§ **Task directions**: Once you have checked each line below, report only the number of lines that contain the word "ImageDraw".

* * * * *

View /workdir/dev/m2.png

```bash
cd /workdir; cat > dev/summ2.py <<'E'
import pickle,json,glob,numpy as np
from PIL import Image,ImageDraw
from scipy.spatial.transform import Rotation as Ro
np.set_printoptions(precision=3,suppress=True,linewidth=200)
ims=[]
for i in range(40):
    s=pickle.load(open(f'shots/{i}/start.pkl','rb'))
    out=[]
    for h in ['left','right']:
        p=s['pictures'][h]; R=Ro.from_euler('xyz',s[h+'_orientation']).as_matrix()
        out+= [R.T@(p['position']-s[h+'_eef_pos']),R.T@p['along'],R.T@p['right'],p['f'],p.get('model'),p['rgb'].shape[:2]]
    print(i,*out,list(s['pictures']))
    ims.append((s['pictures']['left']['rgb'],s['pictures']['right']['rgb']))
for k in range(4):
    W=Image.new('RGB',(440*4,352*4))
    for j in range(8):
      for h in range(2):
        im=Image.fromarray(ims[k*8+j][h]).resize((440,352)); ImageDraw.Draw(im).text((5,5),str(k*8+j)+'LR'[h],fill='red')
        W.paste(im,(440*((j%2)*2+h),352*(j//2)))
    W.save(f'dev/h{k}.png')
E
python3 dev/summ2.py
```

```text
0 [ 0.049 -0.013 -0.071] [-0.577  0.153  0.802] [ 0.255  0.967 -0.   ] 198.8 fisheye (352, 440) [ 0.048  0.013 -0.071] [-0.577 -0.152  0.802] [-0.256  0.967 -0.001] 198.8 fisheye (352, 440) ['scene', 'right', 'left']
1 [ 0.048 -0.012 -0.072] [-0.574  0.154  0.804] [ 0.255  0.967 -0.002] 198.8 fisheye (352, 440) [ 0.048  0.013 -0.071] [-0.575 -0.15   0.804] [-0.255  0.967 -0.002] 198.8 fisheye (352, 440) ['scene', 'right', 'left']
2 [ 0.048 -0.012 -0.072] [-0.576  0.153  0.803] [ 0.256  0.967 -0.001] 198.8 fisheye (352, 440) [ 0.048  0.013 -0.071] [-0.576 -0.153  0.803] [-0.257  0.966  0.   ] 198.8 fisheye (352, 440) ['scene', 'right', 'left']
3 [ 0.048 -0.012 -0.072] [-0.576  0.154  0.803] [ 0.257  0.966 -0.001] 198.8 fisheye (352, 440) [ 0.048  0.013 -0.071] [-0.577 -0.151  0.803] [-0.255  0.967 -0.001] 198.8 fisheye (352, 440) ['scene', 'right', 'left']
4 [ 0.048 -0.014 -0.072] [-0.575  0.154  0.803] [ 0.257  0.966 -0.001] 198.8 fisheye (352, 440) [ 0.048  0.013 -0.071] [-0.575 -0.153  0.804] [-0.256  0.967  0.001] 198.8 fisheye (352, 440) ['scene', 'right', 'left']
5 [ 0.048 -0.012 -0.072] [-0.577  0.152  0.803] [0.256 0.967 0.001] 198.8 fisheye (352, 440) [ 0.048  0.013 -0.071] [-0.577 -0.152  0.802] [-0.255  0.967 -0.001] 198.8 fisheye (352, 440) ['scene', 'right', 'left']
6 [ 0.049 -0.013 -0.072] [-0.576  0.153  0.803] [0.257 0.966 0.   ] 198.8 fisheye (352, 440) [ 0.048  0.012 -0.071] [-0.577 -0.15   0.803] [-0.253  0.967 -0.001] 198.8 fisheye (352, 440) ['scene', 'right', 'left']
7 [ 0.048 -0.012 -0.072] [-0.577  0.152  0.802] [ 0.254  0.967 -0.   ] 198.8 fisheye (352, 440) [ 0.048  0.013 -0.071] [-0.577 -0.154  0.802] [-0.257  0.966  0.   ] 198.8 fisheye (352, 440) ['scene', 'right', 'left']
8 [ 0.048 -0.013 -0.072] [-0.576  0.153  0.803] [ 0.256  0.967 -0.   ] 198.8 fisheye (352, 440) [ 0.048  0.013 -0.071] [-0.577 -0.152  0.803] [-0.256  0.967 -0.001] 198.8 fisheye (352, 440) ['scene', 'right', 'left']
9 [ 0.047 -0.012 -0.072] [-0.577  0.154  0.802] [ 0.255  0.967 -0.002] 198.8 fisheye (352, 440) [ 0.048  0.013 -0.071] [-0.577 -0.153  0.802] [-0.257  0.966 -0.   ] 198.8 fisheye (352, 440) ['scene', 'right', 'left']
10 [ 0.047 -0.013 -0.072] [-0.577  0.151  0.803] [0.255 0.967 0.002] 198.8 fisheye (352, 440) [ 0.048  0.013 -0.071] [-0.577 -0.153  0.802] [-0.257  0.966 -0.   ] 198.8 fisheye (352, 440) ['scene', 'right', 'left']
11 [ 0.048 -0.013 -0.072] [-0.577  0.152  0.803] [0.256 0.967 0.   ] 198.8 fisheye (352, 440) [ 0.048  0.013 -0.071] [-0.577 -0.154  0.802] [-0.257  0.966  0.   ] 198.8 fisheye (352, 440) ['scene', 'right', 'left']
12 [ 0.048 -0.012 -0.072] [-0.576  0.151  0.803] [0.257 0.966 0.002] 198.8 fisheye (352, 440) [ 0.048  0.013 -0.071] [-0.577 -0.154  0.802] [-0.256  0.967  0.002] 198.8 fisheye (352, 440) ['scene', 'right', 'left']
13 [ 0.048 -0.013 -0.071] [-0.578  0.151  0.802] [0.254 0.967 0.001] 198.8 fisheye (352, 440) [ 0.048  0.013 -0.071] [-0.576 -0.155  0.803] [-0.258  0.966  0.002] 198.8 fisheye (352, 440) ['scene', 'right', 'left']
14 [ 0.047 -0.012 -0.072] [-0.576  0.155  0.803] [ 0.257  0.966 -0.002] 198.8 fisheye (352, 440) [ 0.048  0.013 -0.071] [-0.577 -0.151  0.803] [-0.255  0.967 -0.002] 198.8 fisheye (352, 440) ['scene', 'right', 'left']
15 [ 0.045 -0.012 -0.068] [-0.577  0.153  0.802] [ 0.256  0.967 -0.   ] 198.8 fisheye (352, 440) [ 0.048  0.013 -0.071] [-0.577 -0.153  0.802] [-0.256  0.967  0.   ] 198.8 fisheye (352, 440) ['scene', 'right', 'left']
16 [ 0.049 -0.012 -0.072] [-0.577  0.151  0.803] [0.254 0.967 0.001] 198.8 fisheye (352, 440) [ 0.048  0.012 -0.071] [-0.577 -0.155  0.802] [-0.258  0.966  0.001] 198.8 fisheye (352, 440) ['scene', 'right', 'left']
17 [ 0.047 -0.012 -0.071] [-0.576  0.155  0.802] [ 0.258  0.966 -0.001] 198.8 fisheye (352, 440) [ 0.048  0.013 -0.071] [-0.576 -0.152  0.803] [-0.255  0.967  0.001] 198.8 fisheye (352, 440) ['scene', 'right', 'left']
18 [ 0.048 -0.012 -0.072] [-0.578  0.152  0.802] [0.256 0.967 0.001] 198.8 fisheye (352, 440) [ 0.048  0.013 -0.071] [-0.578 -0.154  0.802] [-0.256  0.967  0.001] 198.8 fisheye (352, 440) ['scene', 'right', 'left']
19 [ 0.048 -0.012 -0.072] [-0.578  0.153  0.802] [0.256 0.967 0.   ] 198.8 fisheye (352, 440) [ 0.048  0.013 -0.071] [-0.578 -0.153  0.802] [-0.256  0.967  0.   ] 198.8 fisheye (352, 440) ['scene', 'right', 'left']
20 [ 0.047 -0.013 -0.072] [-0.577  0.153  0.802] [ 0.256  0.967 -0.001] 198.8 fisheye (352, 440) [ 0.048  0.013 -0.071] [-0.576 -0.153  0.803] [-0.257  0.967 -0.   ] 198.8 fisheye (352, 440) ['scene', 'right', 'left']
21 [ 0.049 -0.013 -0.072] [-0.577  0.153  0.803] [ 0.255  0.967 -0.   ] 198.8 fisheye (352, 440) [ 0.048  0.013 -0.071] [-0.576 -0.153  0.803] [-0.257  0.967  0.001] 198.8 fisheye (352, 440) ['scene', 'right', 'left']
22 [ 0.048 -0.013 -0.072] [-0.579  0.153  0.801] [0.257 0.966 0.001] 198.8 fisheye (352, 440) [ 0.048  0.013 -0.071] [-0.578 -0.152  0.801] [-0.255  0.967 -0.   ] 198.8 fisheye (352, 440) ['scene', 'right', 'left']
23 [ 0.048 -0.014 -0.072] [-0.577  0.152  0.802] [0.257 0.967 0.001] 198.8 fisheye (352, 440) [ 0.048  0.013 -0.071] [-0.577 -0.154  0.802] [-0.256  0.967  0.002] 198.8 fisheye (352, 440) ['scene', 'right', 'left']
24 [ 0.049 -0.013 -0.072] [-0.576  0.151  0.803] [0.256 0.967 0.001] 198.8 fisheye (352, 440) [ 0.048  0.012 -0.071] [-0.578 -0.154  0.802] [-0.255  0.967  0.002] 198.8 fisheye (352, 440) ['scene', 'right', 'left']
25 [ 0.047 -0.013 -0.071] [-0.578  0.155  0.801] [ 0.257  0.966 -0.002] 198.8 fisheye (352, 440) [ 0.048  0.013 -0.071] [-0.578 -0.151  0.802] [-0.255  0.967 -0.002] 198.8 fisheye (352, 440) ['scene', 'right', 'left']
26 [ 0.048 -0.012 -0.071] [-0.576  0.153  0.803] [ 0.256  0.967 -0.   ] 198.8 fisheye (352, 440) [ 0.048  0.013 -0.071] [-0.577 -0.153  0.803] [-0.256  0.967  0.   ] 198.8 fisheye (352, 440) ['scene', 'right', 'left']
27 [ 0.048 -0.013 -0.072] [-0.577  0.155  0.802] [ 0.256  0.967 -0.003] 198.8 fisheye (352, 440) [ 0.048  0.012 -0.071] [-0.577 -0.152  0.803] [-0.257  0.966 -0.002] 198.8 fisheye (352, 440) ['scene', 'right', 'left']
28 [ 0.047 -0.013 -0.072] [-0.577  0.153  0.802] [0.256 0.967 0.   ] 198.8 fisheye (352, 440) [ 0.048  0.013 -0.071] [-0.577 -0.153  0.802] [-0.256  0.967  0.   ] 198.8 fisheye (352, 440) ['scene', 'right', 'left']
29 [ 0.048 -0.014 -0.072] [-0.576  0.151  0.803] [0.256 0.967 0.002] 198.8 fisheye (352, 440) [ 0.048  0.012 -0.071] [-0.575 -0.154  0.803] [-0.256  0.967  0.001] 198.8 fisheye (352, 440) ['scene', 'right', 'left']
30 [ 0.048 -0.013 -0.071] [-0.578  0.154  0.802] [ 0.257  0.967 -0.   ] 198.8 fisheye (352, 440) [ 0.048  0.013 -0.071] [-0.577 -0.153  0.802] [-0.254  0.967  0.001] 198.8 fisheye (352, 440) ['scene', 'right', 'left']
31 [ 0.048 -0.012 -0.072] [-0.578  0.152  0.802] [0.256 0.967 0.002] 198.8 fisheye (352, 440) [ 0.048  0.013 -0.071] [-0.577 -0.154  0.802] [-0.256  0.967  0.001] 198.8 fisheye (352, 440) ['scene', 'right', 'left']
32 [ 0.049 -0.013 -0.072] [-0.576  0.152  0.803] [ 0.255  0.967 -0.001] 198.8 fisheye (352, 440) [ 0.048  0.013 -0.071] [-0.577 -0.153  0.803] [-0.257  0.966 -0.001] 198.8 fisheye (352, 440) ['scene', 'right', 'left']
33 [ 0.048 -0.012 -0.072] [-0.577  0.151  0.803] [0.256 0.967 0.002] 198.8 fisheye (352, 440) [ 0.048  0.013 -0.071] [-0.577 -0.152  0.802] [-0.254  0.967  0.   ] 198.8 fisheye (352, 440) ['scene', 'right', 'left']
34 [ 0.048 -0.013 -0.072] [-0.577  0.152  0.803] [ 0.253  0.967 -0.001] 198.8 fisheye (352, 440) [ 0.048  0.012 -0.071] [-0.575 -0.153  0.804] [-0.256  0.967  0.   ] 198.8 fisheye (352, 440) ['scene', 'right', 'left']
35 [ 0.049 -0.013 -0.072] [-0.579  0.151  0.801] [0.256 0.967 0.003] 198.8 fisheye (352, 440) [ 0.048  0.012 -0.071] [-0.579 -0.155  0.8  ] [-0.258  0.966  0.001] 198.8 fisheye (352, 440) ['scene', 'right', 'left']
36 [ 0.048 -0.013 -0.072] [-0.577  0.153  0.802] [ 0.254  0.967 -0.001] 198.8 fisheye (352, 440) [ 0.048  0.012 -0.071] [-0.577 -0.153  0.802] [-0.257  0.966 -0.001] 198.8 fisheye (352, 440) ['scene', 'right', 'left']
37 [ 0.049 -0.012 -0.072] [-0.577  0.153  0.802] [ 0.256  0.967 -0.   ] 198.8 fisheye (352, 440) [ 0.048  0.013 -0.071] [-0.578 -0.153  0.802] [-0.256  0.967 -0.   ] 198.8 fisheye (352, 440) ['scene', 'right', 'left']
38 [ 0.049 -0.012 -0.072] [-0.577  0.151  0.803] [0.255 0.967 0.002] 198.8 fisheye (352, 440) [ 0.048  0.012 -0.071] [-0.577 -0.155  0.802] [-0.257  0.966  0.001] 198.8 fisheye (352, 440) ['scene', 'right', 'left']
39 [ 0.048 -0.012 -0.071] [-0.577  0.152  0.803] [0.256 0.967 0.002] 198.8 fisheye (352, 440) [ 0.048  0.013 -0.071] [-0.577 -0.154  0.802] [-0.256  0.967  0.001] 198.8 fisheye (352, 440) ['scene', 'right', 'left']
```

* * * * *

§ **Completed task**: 2